臨床医学が目の前の患者と向き合う仕事だとすると、医学研究の中でも特に基礎医学は医学の未来を創っていく仕事になります。
医学研究はすぐに結果が出る領域ではないですが、医学の発展のために研究医はなければならない存在ですので、大きなことを成し遂げたいというタイプにおすすめです。
臨床を経て研究される先生もいますが、早くから研究を始めたいのであれば、「MD-Phdコース」というものを利用するのも一つです。
MD-Phdコースは、研究医が減少することを危惧した国立大学を中心に10年程前から導入が進んできたコースで、他の理系学部同様4年生が終了した時点で大学院に入学し研究を開始し、博士号を取得するコースです。
もちろん博士号取得後に医学部5年生に復学して臨床へ戻ることも可能ですし、研究に興味のある学生さんは門を叩いてみてはいかがでしょうか?
企業所属医師になる場合
医師免許を取得した後、企業に所属し勤務するという進路もあります。代表的なものとして以下のものが挙げられます。
- 企業の産業医
- 製薬企業所属医師
企業所属の医師といえば社員の健康管理等行う産業医が代表的ですが、その他にも製薬企業で臨床開発や有害事象の調査を行う医師もいます。
企業所属医師のまとめ
企業所属の医師は、基本的にカレンダー通りに休日を取れ、拘束時間も臨床医に比べ短いことが多いため、自分自身の生活も大事にしたいタイプには向いていると思います。
ただし、求人はあまりオープンになっていないことも多く、個人で情報収集するのが難しければ転職専門の業者に打診する、などが必要となってきます。
その他の進路
上記以外の進路として様々な道がまだまだあります。思いつくものをあげると以下のようになります。
- 法医学者
- 起業
- 芸能人等
地域は限定してしまいますが大学の法医学教室で研鑽を積んだのちに法医学者として監察医務院で働くキャリアもあります。
また、起業する、小説家になる、医師タレントになるなど医療現場という枠にとらわれなければ様々な進路が考えられます。
その他の進路のまとめ
実際に私の知人の中には、医学部卒業後に起業し上場した、塾講師になった、大手広告代理店に就職した、などといった面白いキャリアを選択した医師もいます。
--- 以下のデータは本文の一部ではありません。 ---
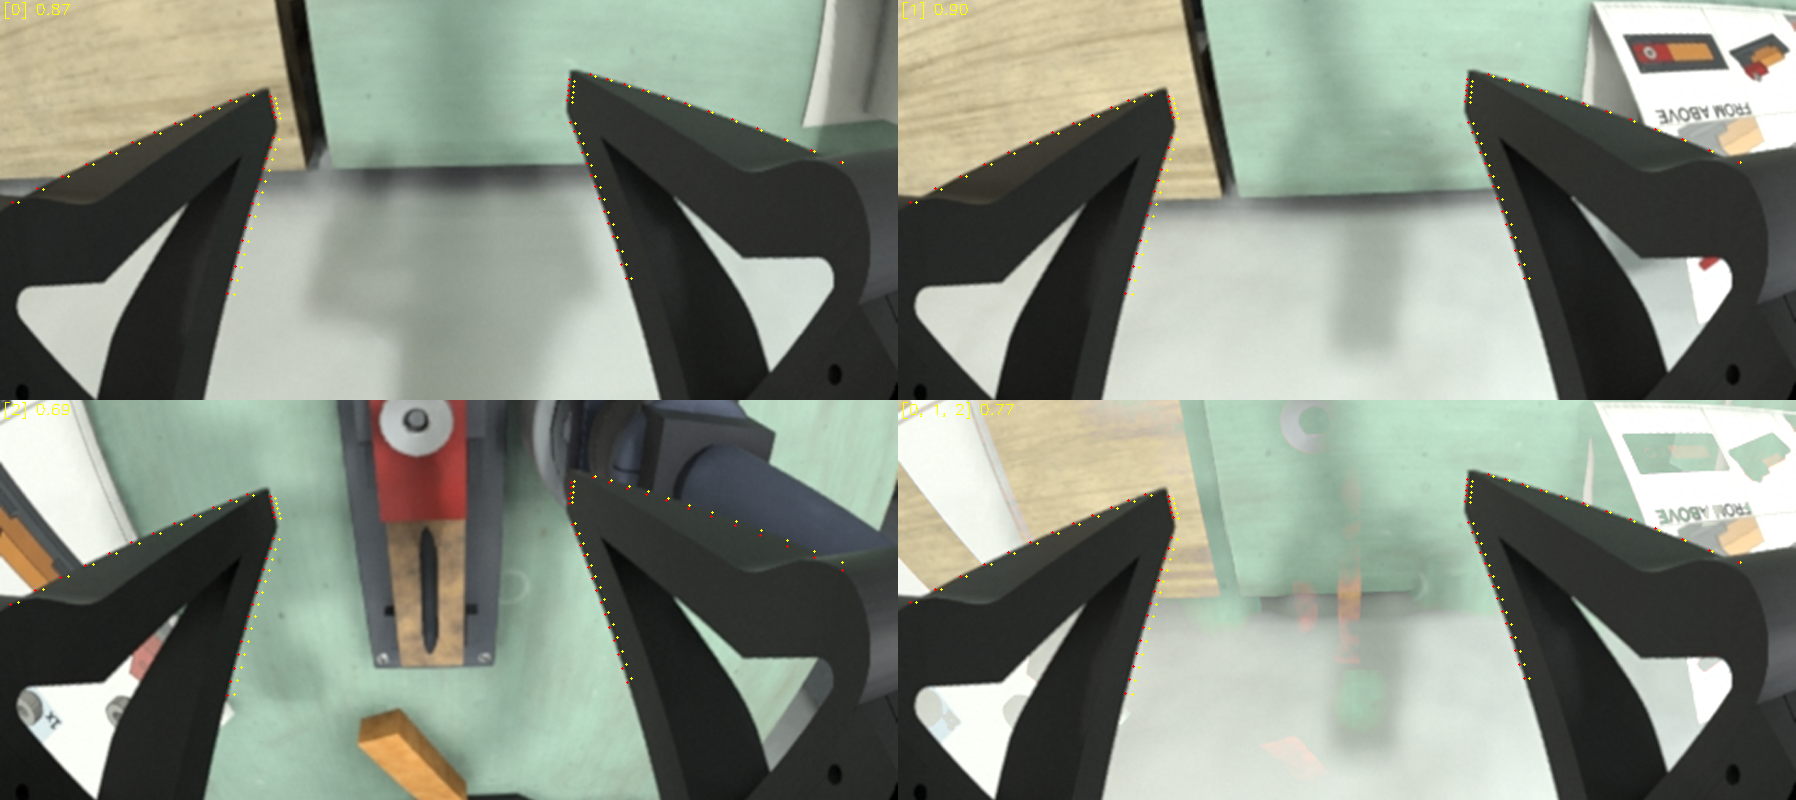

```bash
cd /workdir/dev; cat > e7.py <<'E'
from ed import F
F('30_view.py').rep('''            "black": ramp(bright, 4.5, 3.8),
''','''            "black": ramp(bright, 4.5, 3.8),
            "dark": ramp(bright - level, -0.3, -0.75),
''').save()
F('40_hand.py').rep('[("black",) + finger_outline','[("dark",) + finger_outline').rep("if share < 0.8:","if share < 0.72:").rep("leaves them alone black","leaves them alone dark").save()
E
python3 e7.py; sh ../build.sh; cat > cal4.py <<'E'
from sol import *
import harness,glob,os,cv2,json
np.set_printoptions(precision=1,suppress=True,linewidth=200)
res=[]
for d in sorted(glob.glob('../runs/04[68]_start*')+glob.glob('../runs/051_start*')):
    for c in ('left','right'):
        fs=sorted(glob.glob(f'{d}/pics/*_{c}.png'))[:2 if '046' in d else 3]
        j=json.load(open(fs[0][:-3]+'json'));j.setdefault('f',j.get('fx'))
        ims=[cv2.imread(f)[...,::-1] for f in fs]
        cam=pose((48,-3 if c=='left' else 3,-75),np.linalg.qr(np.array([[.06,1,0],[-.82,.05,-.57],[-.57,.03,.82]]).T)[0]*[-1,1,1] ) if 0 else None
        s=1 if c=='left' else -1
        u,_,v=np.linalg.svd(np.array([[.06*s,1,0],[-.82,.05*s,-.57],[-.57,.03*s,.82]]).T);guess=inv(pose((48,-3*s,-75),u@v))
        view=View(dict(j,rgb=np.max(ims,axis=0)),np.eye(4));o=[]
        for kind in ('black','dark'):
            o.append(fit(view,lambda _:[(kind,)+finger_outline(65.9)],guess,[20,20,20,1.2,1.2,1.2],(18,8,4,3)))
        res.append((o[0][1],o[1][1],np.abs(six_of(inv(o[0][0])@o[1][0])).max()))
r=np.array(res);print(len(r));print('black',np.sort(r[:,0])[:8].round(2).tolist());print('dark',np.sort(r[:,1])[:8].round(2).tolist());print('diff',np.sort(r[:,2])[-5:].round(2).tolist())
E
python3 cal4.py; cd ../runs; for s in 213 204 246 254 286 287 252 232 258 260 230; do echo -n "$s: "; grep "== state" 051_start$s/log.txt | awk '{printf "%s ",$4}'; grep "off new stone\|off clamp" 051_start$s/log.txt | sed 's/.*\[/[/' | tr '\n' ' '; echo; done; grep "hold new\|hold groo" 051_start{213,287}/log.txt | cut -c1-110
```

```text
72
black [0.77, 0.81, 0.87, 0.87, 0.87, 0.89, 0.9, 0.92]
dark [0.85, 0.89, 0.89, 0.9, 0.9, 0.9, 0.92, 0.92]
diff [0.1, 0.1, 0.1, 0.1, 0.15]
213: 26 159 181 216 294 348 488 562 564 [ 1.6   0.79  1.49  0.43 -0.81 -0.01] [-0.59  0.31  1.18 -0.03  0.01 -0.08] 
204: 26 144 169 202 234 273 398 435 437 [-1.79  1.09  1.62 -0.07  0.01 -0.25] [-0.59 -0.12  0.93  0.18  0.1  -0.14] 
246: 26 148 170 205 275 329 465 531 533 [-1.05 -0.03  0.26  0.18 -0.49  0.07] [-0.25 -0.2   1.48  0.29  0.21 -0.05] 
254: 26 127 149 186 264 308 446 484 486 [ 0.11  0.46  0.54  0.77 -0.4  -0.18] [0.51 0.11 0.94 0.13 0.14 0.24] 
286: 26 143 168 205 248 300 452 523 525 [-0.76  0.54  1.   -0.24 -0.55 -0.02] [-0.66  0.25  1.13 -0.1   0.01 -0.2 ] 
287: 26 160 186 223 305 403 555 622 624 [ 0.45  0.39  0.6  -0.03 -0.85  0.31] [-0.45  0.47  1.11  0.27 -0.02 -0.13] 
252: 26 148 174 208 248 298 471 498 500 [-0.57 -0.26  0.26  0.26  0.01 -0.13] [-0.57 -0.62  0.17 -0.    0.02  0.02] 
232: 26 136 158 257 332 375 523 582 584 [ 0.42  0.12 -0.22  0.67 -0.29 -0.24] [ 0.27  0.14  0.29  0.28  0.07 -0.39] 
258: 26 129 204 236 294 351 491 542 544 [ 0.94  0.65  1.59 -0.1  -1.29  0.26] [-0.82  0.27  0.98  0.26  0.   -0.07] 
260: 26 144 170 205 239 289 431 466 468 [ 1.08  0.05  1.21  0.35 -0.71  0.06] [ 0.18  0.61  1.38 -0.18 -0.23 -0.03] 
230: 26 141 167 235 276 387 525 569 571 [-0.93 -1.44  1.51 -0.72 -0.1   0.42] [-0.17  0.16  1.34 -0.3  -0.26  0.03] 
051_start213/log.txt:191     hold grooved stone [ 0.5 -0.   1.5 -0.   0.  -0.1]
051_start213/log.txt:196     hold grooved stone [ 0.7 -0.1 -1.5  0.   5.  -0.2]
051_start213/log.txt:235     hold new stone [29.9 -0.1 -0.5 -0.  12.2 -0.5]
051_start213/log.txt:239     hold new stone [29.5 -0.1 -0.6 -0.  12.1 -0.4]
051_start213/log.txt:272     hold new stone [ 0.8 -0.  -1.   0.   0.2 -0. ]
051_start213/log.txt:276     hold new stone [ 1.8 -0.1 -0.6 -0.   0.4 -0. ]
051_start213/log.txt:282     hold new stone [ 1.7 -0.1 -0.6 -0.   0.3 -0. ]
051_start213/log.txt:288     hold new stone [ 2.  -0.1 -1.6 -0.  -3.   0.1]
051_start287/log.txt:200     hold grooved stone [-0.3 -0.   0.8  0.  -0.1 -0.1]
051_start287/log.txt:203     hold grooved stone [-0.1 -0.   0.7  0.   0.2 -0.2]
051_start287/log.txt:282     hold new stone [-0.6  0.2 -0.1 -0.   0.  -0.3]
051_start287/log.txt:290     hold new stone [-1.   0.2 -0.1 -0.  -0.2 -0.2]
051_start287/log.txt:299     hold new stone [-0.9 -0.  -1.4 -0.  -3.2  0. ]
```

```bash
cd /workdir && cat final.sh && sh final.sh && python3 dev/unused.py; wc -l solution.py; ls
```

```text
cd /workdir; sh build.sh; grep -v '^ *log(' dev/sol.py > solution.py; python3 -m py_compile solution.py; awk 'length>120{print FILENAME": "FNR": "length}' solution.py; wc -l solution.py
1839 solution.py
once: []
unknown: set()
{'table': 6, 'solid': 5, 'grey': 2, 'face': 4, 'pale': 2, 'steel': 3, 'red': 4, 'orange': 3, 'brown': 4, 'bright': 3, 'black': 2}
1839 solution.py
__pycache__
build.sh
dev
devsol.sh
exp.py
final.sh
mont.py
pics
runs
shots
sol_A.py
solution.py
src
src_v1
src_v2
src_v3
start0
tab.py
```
とりあえず医師免許さえあれば食いっぱぐれることはないと思いますので、常識にとらわれず自分の挑戦したいことにチャレンジしてみたいタイプにはおすすめです。
まとめ
一見レールに乗った進路しかないと思われがちな医学部でも、医学部卒業後は実に様々な進路が開かれていることがわかります。それではタイプ別におすすめの進路をまとめてみます。
- 将来の人生設計が立てやすい方がいい→臨床医
- 医学界に大きな変化をもたらすことをしたい→研究医
- 自分の時間を大切にしつつ働きたい→企業所属の医師
- あまり他の医師が参入しない分野で勝負したい→その他の進路
もともと卒業後の進路をある程度決めて医学部に入学する人もいるかもしれませんが、6年間の学生生活を経たり、実習で実際に勤務している医師をみていると入学当初の目標から考えが変わってくるかもしれません。自分のタイプにあった進路をじっくりと探していきましょう。